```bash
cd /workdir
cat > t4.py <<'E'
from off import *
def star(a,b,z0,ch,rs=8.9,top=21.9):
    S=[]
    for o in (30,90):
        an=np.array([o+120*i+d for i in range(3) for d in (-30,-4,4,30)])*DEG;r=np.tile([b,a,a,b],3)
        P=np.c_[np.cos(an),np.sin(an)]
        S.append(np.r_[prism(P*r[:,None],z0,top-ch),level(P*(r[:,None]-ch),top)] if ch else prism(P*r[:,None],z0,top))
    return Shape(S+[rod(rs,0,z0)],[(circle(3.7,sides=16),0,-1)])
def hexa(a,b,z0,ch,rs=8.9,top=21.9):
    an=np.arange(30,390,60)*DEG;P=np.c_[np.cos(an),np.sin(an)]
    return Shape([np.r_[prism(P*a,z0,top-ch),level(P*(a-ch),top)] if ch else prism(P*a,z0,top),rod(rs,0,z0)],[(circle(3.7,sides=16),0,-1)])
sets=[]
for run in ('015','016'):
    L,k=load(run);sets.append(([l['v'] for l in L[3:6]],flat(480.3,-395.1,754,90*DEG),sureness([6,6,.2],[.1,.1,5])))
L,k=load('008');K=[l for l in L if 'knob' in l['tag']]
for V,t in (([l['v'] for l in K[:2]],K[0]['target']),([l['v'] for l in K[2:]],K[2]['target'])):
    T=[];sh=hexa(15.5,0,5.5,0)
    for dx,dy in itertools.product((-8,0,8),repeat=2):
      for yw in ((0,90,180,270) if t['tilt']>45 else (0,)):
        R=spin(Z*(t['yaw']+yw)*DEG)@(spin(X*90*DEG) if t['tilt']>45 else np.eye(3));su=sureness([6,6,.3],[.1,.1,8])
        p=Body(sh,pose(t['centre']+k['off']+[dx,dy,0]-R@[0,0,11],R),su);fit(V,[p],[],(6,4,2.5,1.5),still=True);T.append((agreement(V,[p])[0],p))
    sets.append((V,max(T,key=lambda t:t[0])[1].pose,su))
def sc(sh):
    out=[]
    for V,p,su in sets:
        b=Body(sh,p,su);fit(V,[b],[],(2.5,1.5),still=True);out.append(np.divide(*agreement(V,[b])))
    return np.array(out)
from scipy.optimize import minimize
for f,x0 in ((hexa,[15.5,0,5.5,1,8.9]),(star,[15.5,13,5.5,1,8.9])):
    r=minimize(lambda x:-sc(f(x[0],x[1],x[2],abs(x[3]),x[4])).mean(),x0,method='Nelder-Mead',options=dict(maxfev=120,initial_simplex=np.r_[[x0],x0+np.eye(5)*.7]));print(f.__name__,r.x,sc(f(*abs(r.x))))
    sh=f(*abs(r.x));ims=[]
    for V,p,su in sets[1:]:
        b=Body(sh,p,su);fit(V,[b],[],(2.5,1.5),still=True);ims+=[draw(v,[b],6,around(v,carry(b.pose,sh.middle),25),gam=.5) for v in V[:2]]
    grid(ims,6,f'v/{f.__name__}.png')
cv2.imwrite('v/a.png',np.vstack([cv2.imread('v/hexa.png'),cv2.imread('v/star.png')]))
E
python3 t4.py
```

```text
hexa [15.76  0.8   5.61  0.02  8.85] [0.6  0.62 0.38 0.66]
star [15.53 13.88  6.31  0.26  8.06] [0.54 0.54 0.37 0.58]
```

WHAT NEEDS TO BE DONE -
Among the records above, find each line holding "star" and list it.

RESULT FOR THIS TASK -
def star(a,b,z0,ch,rs=8.9,top=21.9):
for f,x0 in ((hexa,[15.5,0,5.5,1,8.9]),(star,[15.5,13,5.5,1,8.9])):
cv2.imwrite('v/a.png',np.vstack([cv2.imread('v/hexa.png'),cv2.imread('v/star.png')]))
star [15.53 13.88  6.31  0.26  8.06] [0.54 0.54 0.37 0.58]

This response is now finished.